The problem is that the Voice is not one of those things. Unlike the empty feel-good rhetoric of other causes this is something that has the potential to make a real material difference for some of the most underprivileged people on the planet.

And so while the cry may sound familiar, this time when the boy is crying wolf the wolf is real.

Indeed, it is in many ways ironic that many of the faces of the Voice are among the most successful Indigenous people in our country. That should be welcomed but it does not make them typical, nor are they the people for whom the Voice is intended.

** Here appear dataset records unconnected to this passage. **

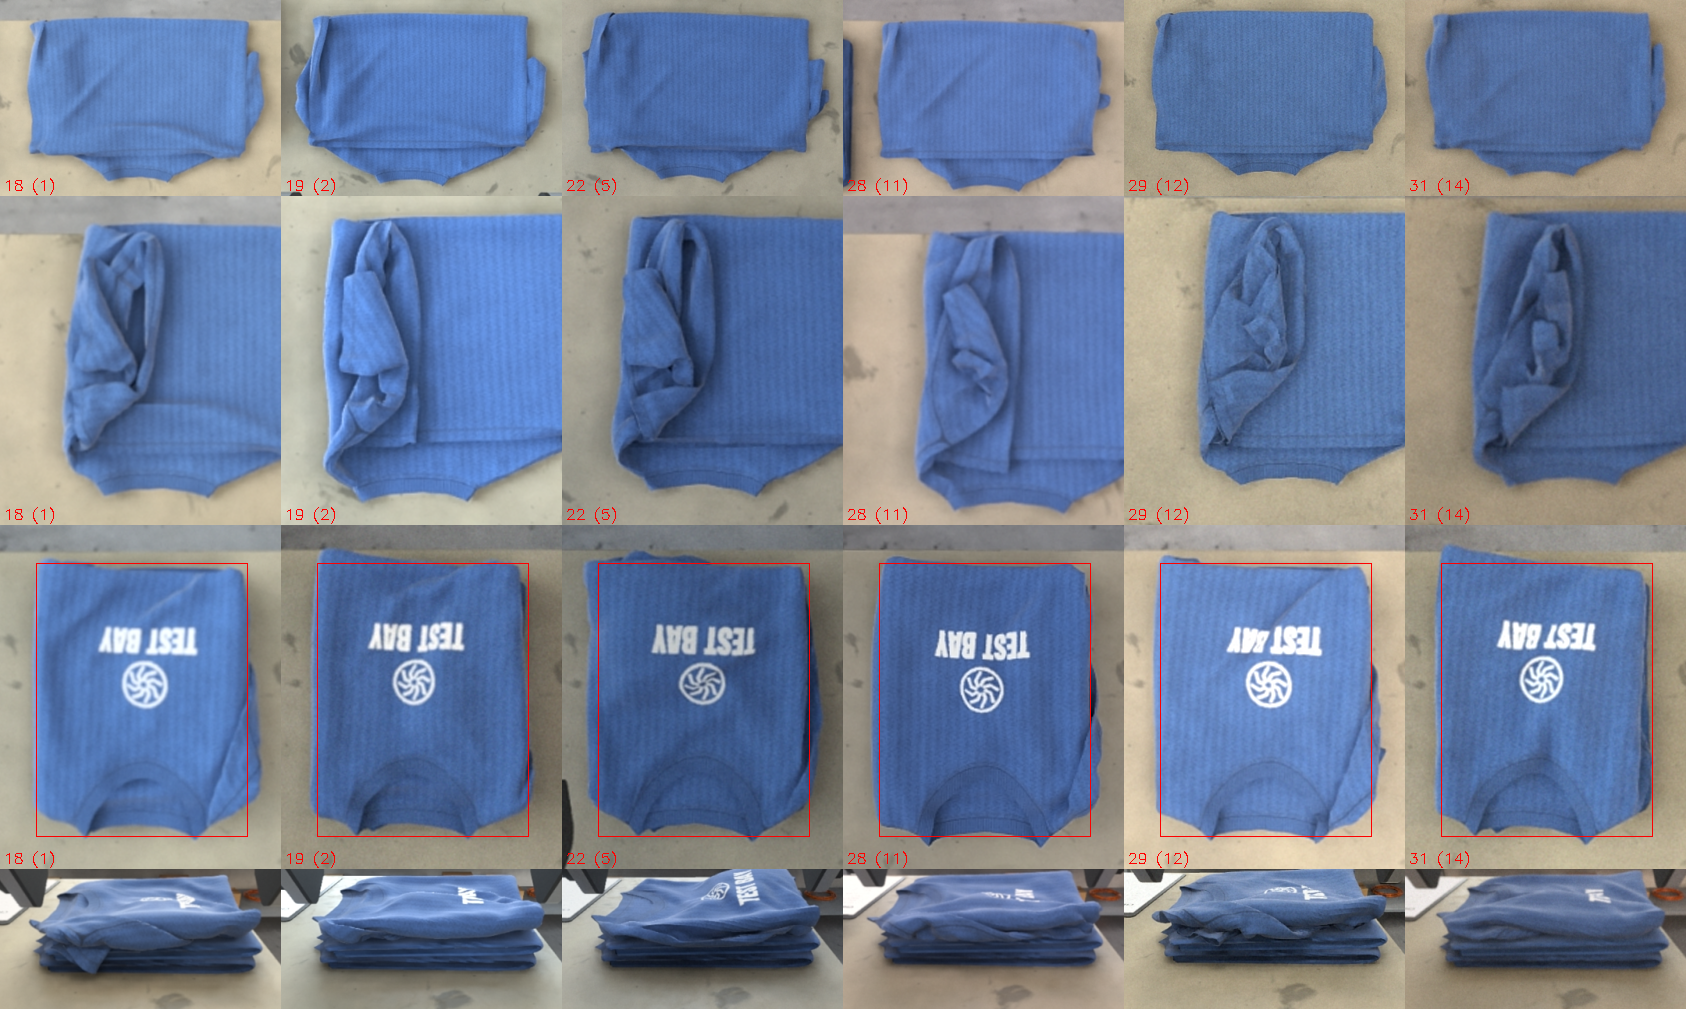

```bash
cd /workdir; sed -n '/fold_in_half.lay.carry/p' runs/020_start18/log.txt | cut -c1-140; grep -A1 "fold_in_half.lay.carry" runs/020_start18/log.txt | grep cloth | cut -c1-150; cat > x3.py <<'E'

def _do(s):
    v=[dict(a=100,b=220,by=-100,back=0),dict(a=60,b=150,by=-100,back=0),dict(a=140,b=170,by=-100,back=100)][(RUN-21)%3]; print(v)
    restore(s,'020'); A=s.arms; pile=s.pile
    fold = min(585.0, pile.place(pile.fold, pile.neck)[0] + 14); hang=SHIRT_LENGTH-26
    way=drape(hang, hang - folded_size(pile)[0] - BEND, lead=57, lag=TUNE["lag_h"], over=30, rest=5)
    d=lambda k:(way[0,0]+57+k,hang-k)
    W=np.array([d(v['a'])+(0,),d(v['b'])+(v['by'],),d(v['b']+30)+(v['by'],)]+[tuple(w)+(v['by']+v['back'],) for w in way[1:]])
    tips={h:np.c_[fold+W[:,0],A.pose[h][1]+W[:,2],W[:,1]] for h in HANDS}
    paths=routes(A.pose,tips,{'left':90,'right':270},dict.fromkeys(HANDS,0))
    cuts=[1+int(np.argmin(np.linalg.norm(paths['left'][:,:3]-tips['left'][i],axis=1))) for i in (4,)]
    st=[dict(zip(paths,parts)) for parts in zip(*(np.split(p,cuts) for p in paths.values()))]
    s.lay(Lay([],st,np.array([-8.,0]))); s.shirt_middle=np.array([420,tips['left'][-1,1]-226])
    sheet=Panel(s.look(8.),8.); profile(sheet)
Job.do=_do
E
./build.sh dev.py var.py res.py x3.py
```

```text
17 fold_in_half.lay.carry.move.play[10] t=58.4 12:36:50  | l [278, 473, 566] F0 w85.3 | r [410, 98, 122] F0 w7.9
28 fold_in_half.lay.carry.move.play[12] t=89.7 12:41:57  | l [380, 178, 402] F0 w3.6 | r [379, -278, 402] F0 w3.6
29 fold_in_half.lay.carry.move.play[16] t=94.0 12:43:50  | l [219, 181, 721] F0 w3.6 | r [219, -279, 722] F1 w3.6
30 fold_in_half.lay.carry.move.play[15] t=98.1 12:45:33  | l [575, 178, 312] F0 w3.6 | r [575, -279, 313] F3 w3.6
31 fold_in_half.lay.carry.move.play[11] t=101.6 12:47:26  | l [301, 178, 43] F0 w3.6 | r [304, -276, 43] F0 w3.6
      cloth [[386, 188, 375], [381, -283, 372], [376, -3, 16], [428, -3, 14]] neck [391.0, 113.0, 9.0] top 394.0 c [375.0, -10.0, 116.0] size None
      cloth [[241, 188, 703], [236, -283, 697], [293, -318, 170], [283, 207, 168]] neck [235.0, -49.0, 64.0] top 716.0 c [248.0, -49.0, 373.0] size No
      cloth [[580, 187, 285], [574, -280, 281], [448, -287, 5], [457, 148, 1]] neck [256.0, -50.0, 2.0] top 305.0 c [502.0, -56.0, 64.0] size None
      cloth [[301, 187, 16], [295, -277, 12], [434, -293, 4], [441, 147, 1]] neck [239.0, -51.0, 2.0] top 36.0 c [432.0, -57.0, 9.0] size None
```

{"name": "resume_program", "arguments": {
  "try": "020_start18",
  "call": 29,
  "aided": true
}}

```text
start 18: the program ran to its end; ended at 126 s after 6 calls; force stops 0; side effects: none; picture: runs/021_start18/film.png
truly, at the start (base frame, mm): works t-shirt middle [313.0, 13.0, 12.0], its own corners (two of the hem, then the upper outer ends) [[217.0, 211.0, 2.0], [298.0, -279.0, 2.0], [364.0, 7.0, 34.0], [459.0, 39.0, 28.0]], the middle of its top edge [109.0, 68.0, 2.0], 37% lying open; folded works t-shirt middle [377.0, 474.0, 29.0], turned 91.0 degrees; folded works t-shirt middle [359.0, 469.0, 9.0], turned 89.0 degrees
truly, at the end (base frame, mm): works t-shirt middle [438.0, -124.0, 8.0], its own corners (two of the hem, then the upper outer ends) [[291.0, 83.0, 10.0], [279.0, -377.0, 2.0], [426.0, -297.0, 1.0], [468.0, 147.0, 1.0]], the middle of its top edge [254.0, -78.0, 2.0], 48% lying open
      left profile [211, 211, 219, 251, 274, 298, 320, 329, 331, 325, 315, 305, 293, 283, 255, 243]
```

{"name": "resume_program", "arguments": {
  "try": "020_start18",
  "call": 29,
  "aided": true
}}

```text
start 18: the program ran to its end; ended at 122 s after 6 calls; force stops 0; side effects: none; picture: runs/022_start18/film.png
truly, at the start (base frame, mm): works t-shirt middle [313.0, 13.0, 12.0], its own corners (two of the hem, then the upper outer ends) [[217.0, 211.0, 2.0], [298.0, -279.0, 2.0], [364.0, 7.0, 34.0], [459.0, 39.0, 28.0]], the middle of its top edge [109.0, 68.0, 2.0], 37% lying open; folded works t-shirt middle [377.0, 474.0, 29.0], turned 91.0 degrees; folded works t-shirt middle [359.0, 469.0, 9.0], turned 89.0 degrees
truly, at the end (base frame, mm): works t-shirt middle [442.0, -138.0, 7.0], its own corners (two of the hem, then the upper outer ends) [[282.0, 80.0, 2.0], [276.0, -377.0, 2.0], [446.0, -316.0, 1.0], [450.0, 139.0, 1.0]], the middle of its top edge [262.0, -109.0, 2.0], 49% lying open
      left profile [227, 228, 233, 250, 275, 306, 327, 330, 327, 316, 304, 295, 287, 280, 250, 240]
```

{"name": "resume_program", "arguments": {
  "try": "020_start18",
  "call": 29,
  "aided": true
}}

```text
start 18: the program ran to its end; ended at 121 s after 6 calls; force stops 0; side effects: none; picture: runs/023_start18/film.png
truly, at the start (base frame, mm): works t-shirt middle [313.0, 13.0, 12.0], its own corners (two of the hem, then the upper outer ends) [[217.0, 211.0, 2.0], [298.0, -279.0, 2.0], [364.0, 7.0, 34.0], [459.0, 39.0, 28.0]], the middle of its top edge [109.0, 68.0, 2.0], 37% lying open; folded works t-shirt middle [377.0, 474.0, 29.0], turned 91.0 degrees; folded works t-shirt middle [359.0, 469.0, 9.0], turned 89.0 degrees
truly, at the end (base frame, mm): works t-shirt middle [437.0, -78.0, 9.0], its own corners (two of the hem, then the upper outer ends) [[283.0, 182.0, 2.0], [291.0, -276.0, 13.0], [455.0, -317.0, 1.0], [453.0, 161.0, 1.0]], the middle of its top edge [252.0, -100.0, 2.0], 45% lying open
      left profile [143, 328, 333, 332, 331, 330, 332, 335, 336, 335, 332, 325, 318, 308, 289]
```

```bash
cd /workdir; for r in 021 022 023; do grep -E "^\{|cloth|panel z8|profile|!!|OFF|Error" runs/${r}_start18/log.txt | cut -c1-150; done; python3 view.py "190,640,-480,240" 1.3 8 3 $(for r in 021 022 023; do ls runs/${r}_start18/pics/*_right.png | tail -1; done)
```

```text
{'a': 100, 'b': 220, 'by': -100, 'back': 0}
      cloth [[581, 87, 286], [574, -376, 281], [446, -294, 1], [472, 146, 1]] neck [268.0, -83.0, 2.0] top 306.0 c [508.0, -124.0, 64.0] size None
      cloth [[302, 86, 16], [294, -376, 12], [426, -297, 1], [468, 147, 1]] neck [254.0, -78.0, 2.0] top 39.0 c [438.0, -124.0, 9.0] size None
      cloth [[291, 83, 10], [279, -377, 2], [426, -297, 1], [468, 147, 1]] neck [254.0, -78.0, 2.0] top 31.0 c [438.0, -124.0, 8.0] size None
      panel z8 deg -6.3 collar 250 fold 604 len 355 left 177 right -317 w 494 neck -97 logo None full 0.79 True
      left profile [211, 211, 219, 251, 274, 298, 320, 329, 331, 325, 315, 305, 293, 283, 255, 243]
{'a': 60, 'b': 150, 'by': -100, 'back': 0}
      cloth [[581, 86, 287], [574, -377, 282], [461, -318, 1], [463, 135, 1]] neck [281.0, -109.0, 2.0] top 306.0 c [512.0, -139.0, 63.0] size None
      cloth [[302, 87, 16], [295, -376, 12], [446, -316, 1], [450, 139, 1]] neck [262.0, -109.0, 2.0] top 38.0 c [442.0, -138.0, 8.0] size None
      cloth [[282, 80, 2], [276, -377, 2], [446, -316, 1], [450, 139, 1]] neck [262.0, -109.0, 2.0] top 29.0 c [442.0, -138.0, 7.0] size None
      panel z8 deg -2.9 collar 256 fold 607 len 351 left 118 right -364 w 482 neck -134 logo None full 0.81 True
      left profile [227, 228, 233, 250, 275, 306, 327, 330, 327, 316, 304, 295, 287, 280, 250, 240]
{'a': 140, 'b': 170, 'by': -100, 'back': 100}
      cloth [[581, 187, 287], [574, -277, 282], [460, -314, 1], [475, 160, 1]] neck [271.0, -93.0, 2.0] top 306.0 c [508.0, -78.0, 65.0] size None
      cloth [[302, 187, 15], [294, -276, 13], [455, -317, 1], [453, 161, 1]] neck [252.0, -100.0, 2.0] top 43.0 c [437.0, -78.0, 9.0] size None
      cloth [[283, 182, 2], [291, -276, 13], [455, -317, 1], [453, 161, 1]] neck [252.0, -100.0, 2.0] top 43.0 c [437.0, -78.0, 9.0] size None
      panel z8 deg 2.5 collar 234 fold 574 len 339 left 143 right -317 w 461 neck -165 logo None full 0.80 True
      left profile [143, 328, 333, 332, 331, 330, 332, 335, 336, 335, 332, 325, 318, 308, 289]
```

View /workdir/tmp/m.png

The harder truth is that Indigenous people die almost a decade sooner than the rest of us and that in many remote communities the levels of disease, violence and unemployment would be simply unrecognisable as Australia to most of us.

These are the people who need a voice. These are the people we should be listening to. And it is for these people that the Voice to Parliament was conceived.

The bleatings of the chattering classes might be what most people hear and that is exactly the problem the Voice is trying to fix. It would be too cruel if those who were voiceless were denied that chance just because others didn’t know when to shut up.